The agreement also contains several operational changes that will
further enhance productivity and efficiency in Chrysler's Canadian
operations (which are already the most productive for Chrysler in
the world). These provisions include the adoption of the "World
Class Manufacturing" operating system that is used by Fiat in its
global production operations.
Finally, the agreement also contains measures aimed at providing
retiree pension and health benefits (so-called "legacy costs") in a
more cost-efficient manner. The pension contribution timetable is
adjusted in line with provisions announced by the Ontario government
in its 2009 budget, and the CAW and Chrysler have agreed to
establish a Canadian Health Care Trust (HCT) to provide retiree
health benefits.
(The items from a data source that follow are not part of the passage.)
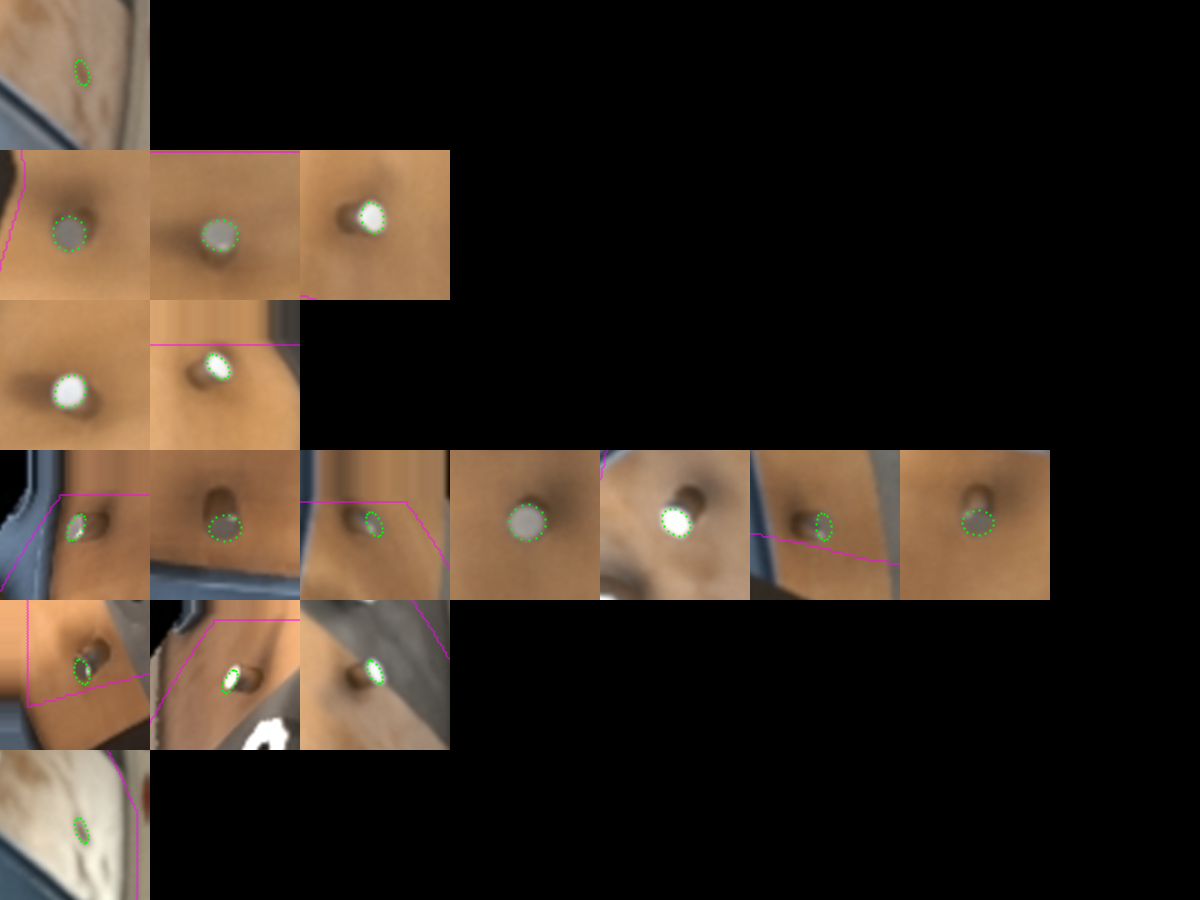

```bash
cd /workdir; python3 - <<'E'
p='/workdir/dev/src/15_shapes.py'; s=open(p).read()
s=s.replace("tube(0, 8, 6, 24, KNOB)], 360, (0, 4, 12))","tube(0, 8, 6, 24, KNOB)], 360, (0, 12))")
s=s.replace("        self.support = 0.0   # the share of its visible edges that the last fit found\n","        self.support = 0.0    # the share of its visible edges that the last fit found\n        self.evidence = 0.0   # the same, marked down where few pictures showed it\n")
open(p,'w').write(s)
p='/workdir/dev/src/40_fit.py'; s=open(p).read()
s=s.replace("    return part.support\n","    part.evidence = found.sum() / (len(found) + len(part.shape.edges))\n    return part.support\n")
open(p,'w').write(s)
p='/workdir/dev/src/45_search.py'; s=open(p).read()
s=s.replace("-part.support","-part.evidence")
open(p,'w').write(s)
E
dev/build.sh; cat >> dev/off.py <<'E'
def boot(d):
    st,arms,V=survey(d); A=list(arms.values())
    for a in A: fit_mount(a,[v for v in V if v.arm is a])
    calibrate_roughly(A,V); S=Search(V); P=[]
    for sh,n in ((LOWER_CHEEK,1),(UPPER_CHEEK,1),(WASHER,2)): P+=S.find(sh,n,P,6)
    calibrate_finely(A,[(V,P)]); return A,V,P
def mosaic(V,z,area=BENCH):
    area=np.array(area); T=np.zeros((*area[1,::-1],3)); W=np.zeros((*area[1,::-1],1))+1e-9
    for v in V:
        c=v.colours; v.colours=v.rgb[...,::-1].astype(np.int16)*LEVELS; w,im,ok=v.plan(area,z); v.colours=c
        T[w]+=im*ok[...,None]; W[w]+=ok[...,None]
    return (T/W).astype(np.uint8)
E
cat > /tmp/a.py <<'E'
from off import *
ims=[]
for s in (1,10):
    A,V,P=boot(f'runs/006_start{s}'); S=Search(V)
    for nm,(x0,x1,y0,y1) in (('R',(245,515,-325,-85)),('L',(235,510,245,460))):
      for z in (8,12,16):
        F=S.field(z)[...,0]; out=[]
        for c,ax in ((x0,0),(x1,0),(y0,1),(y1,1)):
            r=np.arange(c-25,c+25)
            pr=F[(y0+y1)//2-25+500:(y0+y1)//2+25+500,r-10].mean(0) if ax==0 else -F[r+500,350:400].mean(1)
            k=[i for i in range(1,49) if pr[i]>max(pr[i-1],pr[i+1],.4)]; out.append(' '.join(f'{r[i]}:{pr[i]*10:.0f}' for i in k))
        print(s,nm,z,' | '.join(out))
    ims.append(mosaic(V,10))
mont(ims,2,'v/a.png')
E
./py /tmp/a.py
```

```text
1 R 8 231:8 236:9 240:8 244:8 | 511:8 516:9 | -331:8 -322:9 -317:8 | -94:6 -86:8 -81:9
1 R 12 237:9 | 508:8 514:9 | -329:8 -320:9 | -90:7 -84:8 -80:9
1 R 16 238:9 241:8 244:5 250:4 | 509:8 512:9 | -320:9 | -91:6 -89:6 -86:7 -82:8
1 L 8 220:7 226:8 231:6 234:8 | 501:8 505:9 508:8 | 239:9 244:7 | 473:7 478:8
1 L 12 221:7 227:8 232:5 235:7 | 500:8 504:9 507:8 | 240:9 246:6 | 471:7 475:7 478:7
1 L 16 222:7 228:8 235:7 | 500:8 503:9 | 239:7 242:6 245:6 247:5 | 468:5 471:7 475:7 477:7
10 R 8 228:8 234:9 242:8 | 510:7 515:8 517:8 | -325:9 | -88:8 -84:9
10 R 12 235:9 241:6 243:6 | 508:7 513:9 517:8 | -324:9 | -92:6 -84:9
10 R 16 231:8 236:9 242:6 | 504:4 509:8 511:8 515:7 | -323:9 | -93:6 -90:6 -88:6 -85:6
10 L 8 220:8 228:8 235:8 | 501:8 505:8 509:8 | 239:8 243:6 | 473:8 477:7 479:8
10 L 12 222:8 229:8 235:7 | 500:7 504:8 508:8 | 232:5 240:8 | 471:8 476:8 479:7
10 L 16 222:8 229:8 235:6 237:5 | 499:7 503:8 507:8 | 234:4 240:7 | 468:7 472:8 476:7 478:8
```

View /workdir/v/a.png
This initiative will be similar to U.S. VEBA
arrangements, although with several important differences; the
details of this plan will be worked out over the next month.
CAW President Ken Lewenza indicated that the bargaining of the
agreement was extremely challenging, but expressed his support for
the solidarity which CAW members have demonstrated through the past
difficult weeks. "CAW members supported their union right through this process,
rather than allowing themselves to be intimidated by crude threats.
That has allowed us to bargain the very best agreement possible,
imposing the minimum possible sacrifice on our members and their
families, despite the incredibly tough times." CAW members working at Chrysler in Windsor, Brampton and
Etobicoke will vote on the new contract in a series of meetings held
over the next two days. Members of the media are welcome.
"We are extremely grateful to the CAW leadership and to its
hard-working members for their openness in this challenging
environment to create a new strategy that will lead this
company on a path to success," said Chrysler President and
Vice-Chairman Tom LaSorda. "We also want to recognise the
Canadian Federal and Ontario governments for their energy
and efforts in helping to move this great Company forward."
"We deeply appreciate the CAW leadership’s dedication and
commitment to the process by reaching this tentative
agreement," added Al Iacobelli, Chrysler's Chief Bargainer
and the Vice-President for Employee Relations. "The negotiation process is never easy, especially
in these historically challenging times.
The forthright discussions and final decisions made by the
CAW not only benefit the Canadian represented employees, but
help to ensure the Company’s future competitiveness. The
tentative agreement also helps move the Company one step
closer to a partnership with Fiat SpA. The CAW leadership
worked around the clock for its membership to hammer out the
details during an extremely complex negotiation. Chrysler
management values the hard work of its CAW workforce and
appreciates the great lengths the CAW management went to in
order to pave the way for the Company's future in Canada,"
concluded Iacobelli.
Lewenza added that negotiators from
Chrysler and Fiat had told him that if the former does file
for Chapter 11 bankruptcy next week it will be split into "a
good company and a bad company, and the bad company would be
sold off." As the April 30 deadline counts down the union
chief added: "I encourage those stakeholders to make
whatever compromises are necessary to avoid bankruptcy. We
did what we could."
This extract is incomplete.